Album Review: Lupin – 'Lupin'
You only get one chance at a first impression – For Jake Luppen that’s not quite true. Having spent the past seven years touring the world, fronting indie outfit Hippo Campus, we now get to meet him again, for the first time, on solo project ‘Lupin’.
‘Lupin’, more than anything, is an exploration of Jake Luppen’s inner world. To mesmerizingly atmospheric soundscapes that range from beat-driven grooves and sharp guitar lines to delicate blows to the heart, Jake openly explores the struggles that have followed him around the world. “With this record I wanted to get to the point, and say how things were, as opposed to dancing around them,” he explains and stays true to his word. Each of the LP’s eight tracks is honest to the bone, his poignant lyricism not shying away from topics that may previously have been uncomfortable or intimidating. ‘Vampire’, for example, was written after a CT scan revealed an abnormal mass on Jake’s brain, leaving him under the impression he was dying. Hidden beneath stacks of bubbling synths and a healthy dose of 80s nostalgia, his golden vocals are eerily calm as he sings: “You want me to go back to your room. Well lie to me, I’ll lie to you. I think the jig will be up soon. But can it wait ‘til the morning?”
Another outstanding offering is funky fever dream ‘K-O Kid’ - a groove-infused track that, as Jake reveals, alludes “to the night I told my girlfriend at the time about my attraction to a non-binary friend. I’ve spent most of my life repressing my attraction to people that didn’t identify as women, so I wrote the idea of the KO KID-character as a way to fight those inhibitive and self-imposed judgments.” It’s this kind of brave vulnerability and emotional depth that make the record such an important, highly relevant, piece of music. It’s an ode to authenticity, a statement of intent and a glorious fuck you to a society that bullies people into repressing their truth.
Jake’s solo LP captures the sound of his heart, of his soul. For the first time in a long time, he was in charge with full creative control. “I feel like for a number of years I lost touch with what I wanted,” he reveals. “I was thinking about other people for so long, this was the first chance to be asked, ‘What do I want?’ It was just fucking empowering to be faced with those questions.” With nothing and no-one but himself to please, ‘Lupin’ defies genres and redefines sound as we know it. Warped, subtly distorted basslines weave through the record like an invisible string, tying together the musings of a mad genius. The undeniably chaotic energy of penultimate track ‘Gloomy’ best illustrates the brilliant mind that is Lupin. Tumultuous percussions layered over wobbly, synth-coated melody lines (that climax in a giant explosion) reflect Jake’s frail state of mind and are a testament to his incredibly detailed take on songwriting.

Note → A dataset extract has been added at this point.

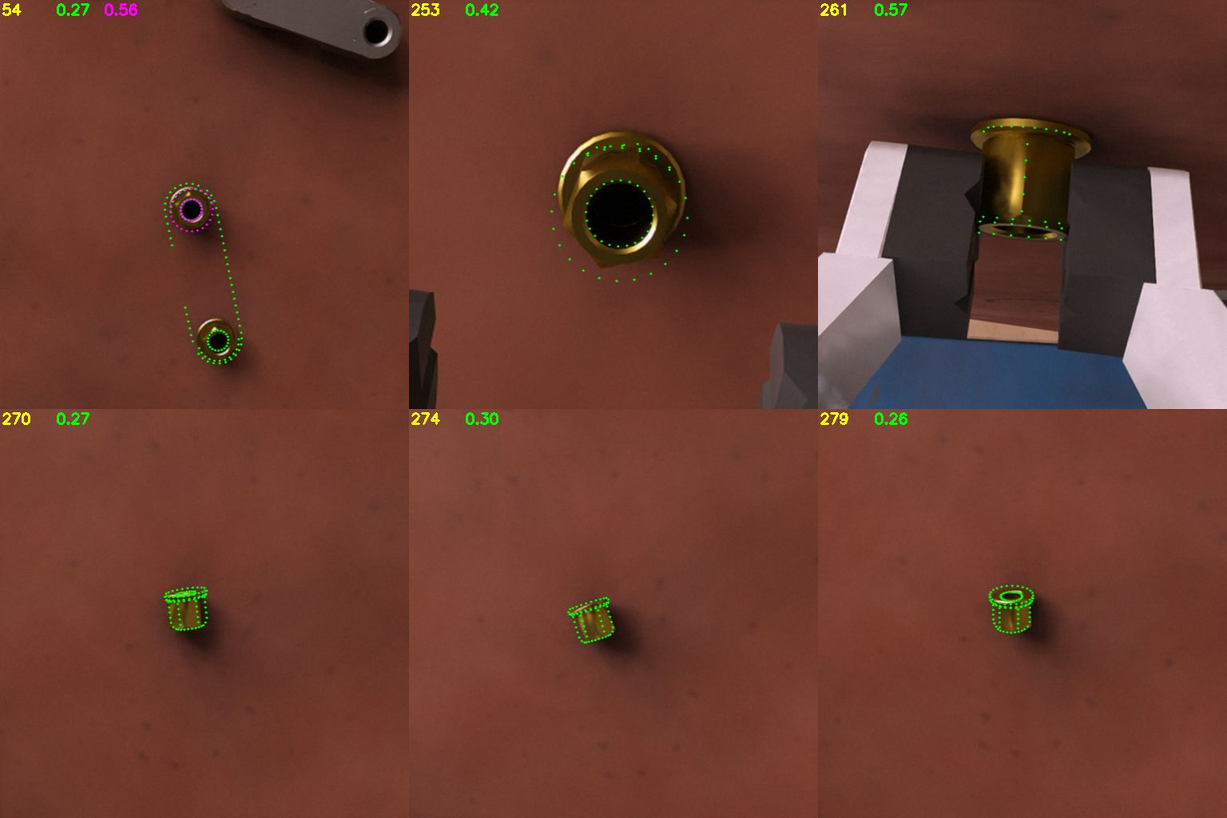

If we can learn anything from Jake Luppen’s ‘Lupin’, it’s to always be true to ourselves - to embrace every weird quirk, every insane notion. “I spent a lot of time thinking I had to hide behind other people or other things, but I realized, ‘No, I’m fully capable of doing this myself, I’m fully capable of having this vision’,” Jake says about the record. “There was this whole other part of myself I’d been stowing away out of fear this entire time.”